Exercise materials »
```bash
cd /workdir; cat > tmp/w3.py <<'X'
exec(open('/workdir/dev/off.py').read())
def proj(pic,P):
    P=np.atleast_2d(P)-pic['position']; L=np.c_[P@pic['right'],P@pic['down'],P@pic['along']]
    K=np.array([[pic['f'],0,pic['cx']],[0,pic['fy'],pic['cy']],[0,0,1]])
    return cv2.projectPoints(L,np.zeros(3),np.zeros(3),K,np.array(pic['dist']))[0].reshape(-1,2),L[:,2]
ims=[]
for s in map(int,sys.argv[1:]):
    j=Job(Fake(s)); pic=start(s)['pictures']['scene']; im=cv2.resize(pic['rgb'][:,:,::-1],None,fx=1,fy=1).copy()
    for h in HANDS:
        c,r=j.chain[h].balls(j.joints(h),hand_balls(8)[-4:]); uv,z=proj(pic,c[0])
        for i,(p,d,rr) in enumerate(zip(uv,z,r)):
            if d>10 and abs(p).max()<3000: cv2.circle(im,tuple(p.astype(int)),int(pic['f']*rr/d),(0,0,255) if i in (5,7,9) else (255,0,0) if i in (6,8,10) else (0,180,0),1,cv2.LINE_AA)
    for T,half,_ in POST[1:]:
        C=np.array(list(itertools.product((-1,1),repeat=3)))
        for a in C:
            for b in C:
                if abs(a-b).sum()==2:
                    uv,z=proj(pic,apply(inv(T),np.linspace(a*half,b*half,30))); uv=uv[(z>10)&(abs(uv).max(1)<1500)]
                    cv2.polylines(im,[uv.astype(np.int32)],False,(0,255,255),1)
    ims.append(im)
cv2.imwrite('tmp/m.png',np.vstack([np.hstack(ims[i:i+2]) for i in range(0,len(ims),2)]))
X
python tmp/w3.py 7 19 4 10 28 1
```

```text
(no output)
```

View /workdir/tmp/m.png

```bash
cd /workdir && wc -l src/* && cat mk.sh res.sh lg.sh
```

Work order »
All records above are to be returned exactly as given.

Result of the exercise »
```bash
cd /workdir; cat > tmp/w3.py <<'X'
exec(open('/workdir/dev/off.py').read())
def proj(pic,P):
    P=np.atleast_2d(P)-pic['position']; L=np.c_[P@pic['right'],P@pic['down'],P@pic['along']]
    K=np.array([[pic['f'],0,pic['cx']],[0,pic['fy'],pic['cy']],[0,0,1]])
    return cv2.projectPoints(L,np.zeros(3),np.zeros(3),K,np.array(pic['dist']))[0].reshape(-1,2),L[:,2]
ims=[]
for s in map(int,sys.argv[1:]):
    j=Job(Fake(s)); pic=start(s)['pictures']['scene']; im=cv2.resize(pic['rgb'][:,:,::-1],None,fx=1,fy=1).copy()
    for h in HANDS:
        c,r=j.chain[h].balls(j.joints(h),hand_balls(8)[-4:]); uv,z=proj(pic,c[0])
        for i,(p,d,rr) in enumerate(zip(uv,z,r)):
            if d>10 and abs(p).max()<3000: cv2.circle(im,tuple(p.astype(int)),int(pic['f']*rr/d),(0,0,255) if i in (5,7,9) else (255,0,0) if i in (6,8,10) else (0,180,0),1,cv2.LINE_AA)
    for T,half,_ in POST[1:]:
        C=np.array(list(itertools.product((-1,1),repeat=3)))
        for a in C:
            for b in C:
                if abs(a-b).sum()==2:
                    uv,z=proj(pic,apply(inv(T),np.linspace(a*half,b*half,30))); uv=uv[(z>10)&(abs(uv).max(1)<1500)]
                    cv2.polylines(im,[uv.astype(np.int32)],False,(0,255,255),1)
    ims.append(im)
cv2.imwrite('tmp/m.png',np.vstack([np.hstack(ims[i:i+2]) for i in range(0,len(ims),2)]))
X
python tmp/w3.py 7 19 4 10 28 1
```

```text
(no output)
```

View /workdir/tmp/m.png

```bash
cd /workdir && wc -l src/* && cat mk.sh res.sh lg.sh
```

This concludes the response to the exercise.